Nevertheless, the herb’s components have been studied since the 1970s for since they also appears to kill tumor cells in culture with nanomolar potency and have immunosuppresant activity in animal models. The group of the late natural products chemist at the University of Virginia, S. Morris Kupchan, first identified the unusual structures of triptolide and tripdiolide from Tripterygium wilfordii as described in this 1972 paper from the Journal of the American Chemical Society. Cytotoxic activity toward tumor cells in culture was used to guide the chemical fractionation of extracts. The unusual presence of three consecutive epoxides in the structures of both compounds led Kupchan to hypothesize later in Science that they target leukemia cells by covalent binding to cellular targets involved in cellular growth.
As an aside: Epoxides are chemically reactive groups composed of an oxygen atom bonded to two carbons; the constraints of this triangular structure and the electrons on the oxygen favor the opening of this ring and attack of other atoms such as sulfur, often present in regulatory regions of enzymes. The Wikipedia entry gives a pretty nice primer. The reactivity of epoxides also makes these compounds highly useful intermediates in industry, particularly in the manufacture of ethylene glycol antifreeze and industrial paints and adhesives (e.g. epoxy resins).
Conventional wisdom would drive most scientists to take one look at triptolide and say that this stuff is a royal mess – so chemically reactive that it couldn’t possible have a specific cellular target. It’s probably too “dirty” – so promiscuous in its binding that it probably attacks all manner of sulfhydryl-containing enzymes and blows the cells to smithereens.
However, several groups have shown over the last 10 or 15 years that some epoxide-containing natural products have very specific cellular targets. Epoxides are not so wildly reactive that they bind everything in their midst. Instead, the environment in which the epoxide exists seems to provide some binding specificity. For example, the group of Jun O. Liu, then at MIT, showed in 1998 that another epoxide-containing natural product, fumagillin, exerted its antiangiogenic activity by binding to a protein called methionine aminopeptidase 2 (MetAP2). Similarly, Brent Stockwell at Columbia University and the Howard Hughes Medical Institute recently published a tour de force in another Nature Chemical Biology paper showing that a reactive 2-chloromethylketone compound specifically targets protein disulfide isomerase, preventing neuronal cell death from misfolded proteins with potential use in Alzheimer’s or Huntington’s diseases.

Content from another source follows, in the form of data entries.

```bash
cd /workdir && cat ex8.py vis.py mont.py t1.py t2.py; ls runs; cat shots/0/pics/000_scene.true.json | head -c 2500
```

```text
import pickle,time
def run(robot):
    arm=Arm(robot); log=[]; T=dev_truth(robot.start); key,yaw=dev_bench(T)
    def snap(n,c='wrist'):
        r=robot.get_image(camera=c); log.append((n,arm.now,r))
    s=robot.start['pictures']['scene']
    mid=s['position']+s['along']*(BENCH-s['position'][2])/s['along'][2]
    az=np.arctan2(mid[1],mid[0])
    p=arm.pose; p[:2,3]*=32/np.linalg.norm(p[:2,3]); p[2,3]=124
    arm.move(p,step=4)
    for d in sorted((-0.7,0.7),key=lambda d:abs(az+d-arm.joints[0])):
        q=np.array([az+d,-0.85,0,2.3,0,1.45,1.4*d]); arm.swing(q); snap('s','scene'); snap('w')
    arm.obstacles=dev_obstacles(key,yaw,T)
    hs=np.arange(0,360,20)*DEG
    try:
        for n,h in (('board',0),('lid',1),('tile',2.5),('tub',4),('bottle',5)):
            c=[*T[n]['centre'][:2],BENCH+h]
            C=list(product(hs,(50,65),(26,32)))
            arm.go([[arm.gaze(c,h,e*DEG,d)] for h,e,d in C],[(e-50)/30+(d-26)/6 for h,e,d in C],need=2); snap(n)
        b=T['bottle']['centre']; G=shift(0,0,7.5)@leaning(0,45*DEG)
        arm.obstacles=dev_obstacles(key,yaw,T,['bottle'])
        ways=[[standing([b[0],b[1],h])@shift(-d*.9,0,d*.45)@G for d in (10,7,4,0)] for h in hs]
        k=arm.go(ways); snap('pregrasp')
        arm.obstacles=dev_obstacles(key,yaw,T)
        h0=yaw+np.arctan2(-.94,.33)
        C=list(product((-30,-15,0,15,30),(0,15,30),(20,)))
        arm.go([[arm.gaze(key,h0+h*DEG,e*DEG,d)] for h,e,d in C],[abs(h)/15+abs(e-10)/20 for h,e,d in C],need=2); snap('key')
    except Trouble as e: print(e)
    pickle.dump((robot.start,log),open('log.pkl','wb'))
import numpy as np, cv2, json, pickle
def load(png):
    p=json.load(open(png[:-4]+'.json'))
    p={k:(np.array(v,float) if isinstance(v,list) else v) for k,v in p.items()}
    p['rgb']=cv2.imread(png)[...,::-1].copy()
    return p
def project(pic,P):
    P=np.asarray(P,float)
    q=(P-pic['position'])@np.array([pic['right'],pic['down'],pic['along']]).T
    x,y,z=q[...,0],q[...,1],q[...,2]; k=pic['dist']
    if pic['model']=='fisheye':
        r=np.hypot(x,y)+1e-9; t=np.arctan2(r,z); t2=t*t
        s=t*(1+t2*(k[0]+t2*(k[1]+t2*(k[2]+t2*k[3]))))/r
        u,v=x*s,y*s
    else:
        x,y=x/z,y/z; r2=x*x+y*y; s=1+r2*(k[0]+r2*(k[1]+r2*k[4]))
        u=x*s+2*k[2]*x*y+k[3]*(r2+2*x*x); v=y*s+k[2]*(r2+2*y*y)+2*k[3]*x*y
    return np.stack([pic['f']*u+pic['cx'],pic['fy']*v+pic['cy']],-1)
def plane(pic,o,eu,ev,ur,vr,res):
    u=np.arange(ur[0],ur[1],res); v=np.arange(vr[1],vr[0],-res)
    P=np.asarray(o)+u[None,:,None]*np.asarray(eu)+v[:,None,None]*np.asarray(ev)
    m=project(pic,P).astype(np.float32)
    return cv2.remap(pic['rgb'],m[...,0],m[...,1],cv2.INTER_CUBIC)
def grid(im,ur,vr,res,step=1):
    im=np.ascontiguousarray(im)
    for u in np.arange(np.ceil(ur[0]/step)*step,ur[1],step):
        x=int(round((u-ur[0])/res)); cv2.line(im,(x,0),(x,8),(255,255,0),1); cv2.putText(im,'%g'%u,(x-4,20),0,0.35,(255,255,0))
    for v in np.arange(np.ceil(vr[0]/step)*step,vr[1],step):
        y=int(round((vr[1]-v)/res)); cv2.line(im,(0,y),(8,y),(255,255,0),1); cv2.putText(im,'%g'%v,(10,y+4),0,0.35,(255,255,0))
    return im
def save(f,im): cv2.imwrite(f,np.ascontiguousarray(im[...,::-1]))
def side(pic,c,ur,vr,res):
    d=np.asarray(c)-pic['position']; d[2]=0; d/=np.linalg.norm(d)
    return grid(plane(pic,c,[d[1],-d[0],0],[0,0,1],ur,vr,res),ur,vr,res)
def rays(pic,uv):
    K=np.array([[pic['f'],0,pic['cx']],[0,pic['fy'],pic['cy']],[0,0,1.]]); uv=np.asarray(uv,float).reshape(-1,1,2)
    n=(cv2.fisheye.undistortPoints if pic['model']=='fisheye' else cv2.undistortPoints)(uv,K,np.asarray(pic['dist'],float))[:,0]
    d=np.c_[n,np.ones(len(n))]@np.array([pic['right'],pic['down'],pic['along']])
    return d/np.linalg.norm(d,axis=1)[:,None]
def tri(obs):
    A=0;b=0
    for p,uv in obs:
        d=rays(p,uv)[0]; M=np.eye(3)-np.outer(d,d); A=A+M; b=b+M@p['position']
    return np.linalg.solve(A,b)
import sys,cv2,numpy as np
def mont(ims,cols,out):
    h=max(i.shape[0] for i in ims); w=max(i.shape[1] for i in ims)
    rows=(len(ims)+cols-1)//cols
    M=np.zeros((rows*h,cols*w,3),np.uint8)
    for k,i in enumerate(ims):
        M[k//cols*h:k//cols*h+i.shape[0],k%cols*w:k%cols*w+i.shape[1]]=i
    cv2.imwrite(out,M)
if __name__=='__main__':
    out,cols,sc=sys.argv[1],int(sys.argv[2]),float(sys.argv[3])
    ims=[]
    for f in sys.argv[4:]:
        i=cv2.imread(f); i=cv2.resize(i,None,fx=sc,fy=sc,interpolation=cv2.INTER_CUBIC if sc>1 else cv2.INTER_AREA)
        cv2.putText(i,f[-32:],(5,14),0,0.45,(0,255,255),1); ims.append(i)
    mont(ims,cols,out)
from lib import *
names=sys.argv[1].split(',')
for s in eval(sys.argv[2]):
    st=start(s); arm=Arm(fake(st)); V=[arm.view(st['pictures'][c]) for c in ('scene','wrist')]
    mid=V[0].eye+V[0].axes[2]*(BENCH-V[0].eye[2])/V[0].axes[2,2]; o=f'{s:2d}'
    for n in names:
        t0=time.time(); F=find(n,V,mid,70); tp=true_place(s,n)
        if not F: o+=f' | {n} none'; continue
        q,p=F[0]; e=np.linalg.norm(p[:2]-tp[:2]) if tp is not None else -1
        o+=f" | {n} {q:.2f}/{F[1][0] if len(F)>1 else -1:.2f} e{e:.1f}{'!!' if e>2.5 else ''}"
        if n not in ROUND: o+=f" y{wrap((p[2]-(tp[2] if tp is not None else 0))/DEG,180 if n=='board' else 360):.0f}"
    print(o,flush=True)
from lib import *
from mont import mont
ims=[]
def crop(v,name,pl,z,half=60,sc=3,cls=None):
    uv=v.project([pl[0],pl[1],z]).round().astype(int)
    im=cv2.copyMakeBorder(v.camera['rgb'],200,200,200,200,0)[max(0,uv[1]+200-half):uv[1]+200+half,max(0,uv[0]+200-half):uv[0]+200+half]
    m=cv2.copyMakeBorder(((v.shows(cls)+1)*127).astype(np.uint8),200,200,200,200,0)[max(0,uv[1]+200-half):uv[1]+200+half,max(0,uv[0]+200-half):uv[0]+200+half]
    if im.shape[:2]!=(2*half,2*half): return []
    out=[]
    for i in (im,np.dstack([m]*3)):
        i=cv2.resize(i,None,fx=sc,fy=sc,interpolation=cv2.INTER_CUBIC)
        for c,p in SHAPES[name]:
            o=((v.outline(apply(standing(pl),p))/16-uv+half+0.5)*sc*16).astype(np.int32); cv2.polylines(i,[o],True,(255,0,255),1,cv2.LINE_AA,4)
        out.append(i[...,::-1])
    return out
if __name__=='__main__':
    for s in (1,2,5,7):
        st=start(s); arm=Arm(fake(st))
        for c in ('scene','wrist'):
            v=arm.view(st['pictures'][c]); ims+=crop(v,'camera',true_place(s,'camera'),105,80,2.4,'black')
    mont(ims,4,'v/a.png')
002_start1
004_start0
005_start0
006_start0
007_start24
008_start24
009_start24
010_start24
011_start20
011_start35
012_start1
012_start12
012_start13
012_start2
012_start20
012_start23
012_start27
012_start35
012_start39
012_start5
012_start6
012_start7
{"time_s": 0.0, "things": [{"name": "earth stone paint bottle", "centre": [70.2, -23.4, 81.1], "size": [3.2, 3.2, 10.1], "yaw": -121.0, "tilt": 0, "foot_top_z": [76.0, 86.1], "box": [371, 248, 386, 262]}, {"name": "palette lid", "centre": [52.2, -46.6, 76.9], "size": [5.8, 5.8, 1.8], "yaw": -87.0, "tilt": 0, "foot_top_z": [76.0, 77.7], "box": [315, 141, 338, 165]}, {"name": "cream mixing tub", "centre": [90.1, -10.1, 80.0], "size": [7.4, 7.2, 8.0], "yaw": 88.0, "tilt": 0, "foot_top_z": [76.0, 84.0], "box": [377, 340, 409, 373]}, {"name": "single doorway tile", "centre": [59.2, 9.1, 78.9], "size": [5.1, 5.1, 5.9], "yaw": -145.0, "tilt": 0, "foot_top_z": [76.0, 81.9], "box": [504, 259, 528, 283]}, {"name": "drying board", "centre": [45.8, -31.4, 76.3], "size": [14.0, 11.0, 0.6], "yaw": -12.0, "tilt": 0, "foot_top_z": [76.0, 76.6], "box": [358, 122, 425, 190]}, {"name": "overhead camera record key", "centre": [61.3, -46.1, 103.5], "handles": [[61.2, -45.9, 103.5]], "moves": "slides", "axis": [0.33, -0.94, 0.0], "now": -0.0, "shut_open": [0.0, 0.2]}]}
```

Jun Liu was again at the helm in the current thunder god vine study in Nature Chemical Biology. The group started with a simple approach to narrow down the target of triptolide from thunder god vine: they treated the venerable HeLa cervical carcinoma cell line with the drug and examined the incorporation of the building blocks of DNA, RNA, or protein. Triptolide was several orders of magnitude more potent in rapidly inhibiting RNA synthesis.
In an elegant series of experiments, the researchers progressively dissected the modulation of RNA synthesis – first identifying the multiprotein complex of RNA polymerase II (RNAPII) as the target but acting via a mechanism different from known RNAPII inhibitors such as the mushroom toxin, ?-amanitin.
Further experiments revealed that triptolide bound to a transcription factor component of the RNAPII complex called TFIIH. Then, finally, the investigators demonstrated that triptolide specifically attacked a component of TFIIH called XPB. XPB is a type of DNA unwinding enzyme called a helicase and is involved in DNA repair. The group then made semi-synthetic chemical analogs of triptolide to determine how inhibition of the ATP hydrolyzing activity of XPB correlated with potency in killing HeLa cells. While the rank order of potency of the compounds correlated, the drugs were less potent in attacking the enzyme activity of the XPB protein than in killing HeLa cells. So, it’s unclear as to exactly how binding to XPB is leading to cell killing. The investigators do note that triptolide may have other cellular targets that are less abundant than XPB that contribute to its activity.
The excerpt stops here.